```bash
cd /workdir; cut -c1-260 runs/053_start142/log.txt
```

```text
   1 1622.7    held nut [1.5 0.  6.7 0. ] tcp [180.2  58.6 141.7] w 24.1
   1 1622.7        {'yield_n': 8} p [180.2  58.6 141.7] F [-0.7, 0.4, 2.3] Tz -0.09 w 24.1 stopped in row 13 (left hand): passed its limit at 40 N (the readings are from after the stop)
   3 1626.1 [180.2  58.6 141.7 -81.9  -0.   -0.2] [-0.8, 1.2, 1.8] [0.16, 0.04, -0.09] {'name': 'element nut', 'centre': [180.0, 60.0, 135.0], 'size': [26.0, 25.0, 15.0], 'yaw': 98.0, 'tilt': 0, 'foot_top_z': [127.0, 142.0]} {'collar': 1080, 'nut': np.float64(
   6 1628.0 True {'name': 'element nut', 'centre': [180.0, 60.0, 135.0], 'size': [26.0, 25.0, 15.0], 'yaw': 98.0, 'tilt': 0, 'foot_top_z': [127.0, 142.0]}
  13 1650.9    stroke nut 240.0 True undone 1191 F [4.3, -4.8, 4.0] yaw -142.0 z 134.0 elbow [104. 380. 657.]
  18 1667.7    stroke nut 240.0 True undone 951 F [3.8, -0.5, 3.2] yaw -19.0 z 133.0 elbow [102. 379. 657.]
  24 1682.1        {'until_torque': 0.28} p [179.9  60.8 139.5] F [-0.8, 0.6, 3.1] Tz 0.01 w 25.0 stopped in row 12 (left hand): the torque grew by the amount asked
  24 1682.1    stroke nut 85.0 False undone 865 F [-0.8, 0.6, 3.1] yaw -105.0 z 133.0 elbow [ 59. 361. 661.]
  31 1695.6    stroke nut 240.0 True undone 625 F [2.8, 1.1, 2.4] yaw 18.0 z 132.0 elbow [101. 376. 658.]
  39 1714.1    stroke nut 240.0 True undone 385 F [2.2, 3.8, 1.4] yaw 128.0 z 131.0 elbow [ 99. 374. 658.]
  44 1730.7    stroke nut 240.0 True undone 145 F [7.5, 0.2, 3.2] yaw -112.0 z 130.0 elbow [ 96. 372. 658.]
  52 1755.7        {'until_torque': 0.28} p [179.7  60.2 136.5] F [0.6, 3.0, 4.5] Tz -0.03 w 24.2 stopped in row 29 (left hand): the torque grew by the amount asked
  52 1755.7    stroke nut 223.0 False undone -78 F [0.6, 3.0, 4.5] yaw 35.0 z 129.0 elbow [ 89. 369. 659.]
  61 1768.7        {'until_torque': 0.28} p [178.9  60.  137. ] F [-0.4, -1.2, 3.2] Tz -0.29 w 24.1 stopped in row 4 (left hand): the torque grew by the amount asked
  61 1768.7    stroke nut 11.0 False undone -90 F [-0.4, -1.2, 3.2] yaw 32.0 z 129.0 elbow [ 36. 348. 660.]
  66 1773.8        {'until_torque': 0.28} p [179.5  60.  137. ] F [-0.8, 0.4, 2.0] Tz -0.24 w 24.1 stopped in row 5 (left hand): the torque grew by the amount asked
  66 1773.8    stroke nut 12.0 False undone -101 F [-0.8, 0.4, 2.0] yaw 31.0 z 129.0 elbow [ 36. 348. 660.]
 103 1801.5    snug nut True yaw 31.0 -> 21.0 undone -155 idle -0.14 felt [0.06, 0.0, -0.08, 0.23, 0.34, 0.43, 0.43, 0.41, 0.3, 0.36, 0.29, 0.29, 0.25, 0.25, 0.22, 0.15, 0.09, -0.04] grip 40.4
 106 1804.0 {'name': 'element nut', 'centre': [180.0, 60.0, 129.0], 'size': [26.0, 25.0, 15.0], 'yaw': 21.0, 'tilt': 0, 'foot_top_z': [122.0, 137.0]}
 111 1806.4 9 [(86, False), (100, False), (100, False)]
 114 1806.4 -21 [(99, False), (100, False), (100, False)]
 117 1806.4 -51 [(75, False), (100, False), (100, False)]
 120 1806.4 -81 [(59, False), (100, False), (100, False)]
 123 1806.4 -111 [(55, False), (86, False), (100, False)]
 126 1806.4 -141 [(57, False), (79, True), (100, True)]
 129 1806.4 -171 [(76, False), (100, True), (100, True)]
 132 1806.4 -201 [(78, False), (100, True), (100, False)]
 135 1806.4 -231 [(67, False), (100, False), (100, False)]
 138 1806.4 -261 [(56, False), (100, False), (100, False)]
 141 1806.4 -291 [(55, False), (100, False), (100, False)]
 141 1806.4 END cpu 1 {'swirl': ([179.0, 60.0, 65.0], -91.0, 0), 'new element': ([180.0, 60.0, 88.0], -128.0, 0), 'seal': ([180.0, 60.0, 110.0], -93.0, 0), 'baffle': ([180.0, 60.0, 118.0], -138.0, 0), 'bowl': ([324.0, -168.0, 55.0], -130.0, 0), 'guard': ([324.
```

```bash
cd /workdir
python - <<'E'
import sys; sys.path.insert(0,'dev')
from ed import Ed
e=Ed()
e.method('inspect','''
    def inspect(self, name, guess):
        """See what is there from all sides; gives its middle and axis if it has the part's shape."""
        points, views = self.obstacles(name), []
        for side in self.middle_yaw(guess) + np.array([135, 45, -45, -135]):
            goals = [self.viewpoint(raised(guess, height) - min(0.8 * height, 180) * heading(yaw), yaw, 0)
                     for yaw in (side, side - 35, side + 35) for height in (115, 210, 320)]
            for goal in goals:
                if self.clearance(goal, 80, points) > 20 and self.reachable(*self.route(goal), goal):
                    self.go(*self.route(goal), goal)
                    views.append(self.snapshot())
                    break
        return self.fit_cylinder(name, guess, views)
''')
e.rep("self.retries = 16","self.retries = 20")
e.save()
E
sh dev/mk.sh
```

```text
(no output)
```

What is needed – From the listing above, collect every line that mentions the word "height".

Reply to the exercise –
            goals = [self.viewpoint(raised(guess, height) - min(0.8 * height, 180) * heading(yaw), yaw, 0)
                     for yaw in (side, side - 35, side + 35) for height in (115, 210, 320)]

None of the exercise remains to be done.